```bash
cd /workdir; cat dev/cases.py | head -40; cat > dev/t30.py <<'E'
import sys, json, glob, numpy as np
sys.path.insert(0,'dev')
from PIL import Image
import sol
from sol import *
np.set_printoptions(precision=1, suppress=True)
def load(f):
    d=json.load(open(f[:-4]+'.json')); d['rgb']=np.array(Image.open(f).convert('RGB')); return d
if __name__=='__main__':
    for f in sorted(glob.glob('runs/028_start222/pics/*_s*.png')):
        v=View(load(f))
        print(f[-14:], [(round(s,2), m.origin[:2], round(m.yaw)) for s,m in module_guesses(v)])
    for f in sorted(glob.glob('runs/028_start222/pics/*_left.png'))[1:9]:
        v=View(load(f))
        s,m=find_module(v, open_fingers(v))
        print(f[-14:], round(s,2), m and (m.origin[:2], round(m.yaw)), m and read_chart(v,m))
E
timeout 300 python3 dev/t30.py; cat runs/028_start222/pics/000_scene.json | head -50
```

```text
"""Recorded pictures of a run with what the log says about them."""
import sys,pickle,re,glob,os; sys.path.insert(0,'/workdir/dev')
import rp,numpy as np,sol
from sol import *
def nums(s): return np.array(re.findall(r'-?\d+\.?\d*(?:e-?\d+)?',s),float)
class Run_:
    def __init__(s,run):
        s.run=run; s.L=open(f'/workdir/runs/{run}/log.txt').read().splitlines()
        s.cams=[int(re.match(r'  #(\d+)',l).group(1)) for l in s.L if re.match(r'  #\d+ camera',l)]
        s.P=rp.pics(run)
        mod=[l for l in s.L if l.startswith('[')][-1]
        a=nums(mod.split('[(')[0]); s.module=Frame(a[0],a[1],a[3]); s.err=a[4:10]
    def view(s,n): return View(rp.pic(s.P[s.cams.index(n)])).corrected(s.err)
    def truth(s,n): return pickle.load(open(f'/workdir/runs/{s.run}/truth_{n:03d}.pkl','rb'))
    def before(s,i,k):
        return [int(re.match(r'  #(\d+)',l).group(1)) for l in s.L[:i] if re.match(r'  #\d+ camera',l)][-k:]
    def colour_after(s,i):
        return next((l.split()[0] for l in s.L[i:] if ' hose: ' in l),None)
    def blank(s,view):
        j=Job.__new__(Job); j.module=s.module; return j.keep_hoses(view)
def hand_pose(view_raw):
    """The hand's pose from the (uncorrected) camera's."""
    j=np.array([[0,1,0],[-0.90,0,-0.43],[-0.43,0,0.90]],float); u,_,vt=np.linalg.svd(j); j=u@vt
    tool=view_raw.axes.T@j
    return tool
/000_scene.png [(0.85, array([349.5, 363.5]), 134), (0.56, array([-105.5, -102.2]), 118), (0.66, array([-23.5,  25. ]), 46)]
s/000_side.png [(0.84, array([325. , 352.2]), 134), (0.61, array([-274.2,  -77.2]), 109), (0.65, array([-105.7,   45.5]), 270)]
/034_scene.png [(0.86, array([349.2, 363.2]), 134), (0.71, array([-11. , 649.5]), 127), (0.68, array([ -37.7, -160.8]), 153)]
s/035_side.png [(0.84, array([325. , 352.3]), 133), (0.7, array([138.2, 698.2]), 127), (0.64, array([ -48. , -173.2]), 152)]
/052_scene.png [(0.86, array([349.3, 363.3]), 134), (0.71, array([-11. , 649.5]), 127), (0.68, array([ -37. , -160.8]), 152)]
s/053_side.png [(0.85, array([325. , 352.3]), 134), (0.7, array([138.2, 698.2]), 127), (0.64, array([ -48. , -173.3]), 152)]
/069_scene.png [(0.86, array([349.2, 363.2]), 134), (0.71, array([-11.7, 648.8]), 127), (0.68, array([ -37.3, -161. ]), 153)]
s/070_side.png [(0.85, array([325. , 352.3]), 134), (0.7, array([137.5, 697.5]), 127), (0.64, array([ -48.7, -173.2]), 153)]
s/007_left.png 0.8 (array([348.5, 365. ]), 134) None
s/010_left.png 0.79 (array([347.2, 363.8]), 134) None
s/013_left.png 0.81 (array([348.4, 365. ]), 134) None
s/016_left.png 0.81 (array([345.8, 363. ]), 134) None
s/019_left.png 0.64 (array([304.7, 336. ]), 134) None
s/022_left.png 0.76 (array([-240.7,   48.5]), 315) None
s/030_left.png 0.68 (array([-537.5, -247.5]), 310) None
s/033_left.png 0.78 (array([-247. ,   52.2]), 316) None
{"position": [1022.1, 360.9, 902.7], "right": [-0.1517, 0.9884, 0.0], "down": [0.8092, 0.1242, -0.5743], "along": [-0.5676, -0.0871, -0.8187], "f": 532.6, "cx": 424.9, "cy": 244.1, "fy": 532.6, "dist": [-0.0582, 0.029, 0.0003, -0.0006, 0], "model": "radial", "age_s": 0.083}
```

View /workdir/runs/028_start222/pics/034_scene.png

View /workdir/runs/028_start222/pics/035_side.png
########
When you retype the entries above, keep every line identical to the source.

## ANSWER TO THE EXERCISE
```bash
cd /workdir; cat dev/cases.py | head -40; cat > dev/t30.py <<'E'
import sys, json, glob, numpy as np
sys.path.insert(0,'dev')
from PIL import Image
import sol
from sol import *
np.set_printoptions(precision=1, suppress=True)
def load(f):
    d=json.load(open(f[:-4]+'.json')); d['rgb']=np.array(Image.open(f).convert('RGB')); return d
if __name__=='__main__':
    for f in sorted(glob.glob('runs/028_start222/pics/*_s*.png')):
        v=View(load(f))
        print(f[-14:], [(round(s,2), m.origin[:2], round(m.yaw)) for s,m in module_guesses(v)])
    for f in sorted(glob.glob('runs/028_start222/pics/*_left.png'))[1:9]:
        v=View(load(f))
        s,m=find_module(v, open_fingers(v))
        print(f[-14:], round(s,2), m and (m.origin[:2], round(m.yaw)), m and read_chart(v,m))
E
timeout 300 python3 dev/t30.py; cat runs/028_start222/pics/000_scene.json | head -50
```

```text
"""Recorded pictures of a run with what the log says about them."""
import sys,pickle,re,glob,os; sys.path.insert(0,'/workdir/dev')
import rp,numpy as np,sol
from sol import *
def nums(s): return np.array(re.findall(r'-?\d+\.?\d*(?:e-?\d+)?',s),float)
class Run_:
    def __init__(s,run):
        s.run=run; s.L=open(f'/workdir/runs/{run}/log.txt').read().splitlines()
        s.cams=[int(re.match(r'  #(\d+)',l).group(1)) for l in s.L if re.match(r'  #\d+ camera',l)]
        s.P=rp.pics(run)
        mod=[l for l in s.L if l.startswith('[')][-1]
        a=nums(mod.split('[(')[0]); s.module=Frame(a[0],a[1],a[3]); s.err=a[4:10]
    def view(s,n): return View(rp.pic(s.P[s.cams.index(n)])).corrected(s.err)
    def truth(s,n): return pickle.load(open(f'/workdir/runs/{s.run}/truth_{n:03d}.pkl','rb'))
    def before(s,i,k):
        return [int(re.match(r'  #(\d+)',l).group(1)) for l in s.L[:i] if re.match(r'  #\d+ camera',l)][-k:]
    def colour_after(s,i):
        return next((l.split()[0] for l in s.L[i:] if ' hose: ' in l),None)
    def blank(s,view):
        j=Job.__new__(Job); j.module=s.module; return j.keep_hoses(view)
def hand_pose(view_raw):
    """The hand's pose from the (uncorrected) camera's."""
    j=np.array([[0,1,0],[-0.90,0,-0.43],[-0.43,0,0.90]],float); u,_,vt=np.linalg.svd(j); j=u@vt
    tool=view_raw.axes.T@j
    return tool
/000_scene.png [(0.85, array([349.5, 363.5]), 134), (0.56, array([-105.5, -102.2]), 118), (0.66, array([-23.5,  25. ]), 46)]
s/000_side.png [(0.84, array([325. , 352.2]), 134), (0.61, array([-274.2,  -77.2]), 109), (0.65, array([-105.7,   45.5]), 270)]
/034_scene.png [(0.86, array([349.2, 363.2]), 134), (0.71, array([-11. , 649.5]), 127), (0.68, array([ -37.7, -160.8]), 153)]
s/035_side.png [(0.84, array([325. , 352.3]), 133), (0.7, array([138.2, 698.2]), 127), (0.64, array([ -48. , -173.2]), 152)]
/052_scene.png [(0.86, array([349.3, 363.3]), 134), (0.71, array([-11. , 649.5]), 127), (0.68, array([ -37. , -160.8]), 152)]
s/053_side.png [(0.85, array([325. , 352.3]), 134), (0.7, array([138.2, 698.2]), 127), (0.64, array([ -48. , -173.3]), 152)]
/069_scene.png [(0.86, array([349.2, 363.2]), 134), (0.71, array([-11.7, 648.8]), 127), (0.68, array([ -37.3, -161. ]), 153)]
s/070_side.png [(0.85, array([325. , 352.3]), 134), (0.7, array([137.5, 697.5]), 127), (0.64, array([ -48.7, -173.2]), 153)]
s/007_left.png 0.8 (array([348.5, 365. ]), 134) None
s/010_left.png 0.79 (array([347.2, 363.8]), 134) None
s/013_left.png 0.81 (array([348.4, 365. ]), 134) None
s/016_left.png 0.81 (array([345.8, 363. ]), 134) None
s/019_left.png 0.64 (array([304.7, 336. ]), 134) None
s/022_left.png 0.76 (array([-240.7,   48.5]), 315) None
s/030_left.png 0.68 (array([-537.5, -247.5]), 310) None
s/033_left.png 0.78 (array([-247. ,   52.2]), 316) None
{"position": [1022.1, 360.9, 902.7], "right": [-0.1517, 0.9884, 0.0], "down": [0.8092, 0.1242, -0.5743], "along": [-0.5676, -0.0871, -0.8187], "f": 532.6, "cx": 424.9, "cy": 244.1, "fy": 532.6, "dist": [-0.0582, 0.029, 0.0003, -0.0006, 0], "model": "radial", "age_s": 0.083}
```

View /workdir/runs/028_start222/pics/034_scene.png

View /workdir/runs/028_start222/pics/035_side.png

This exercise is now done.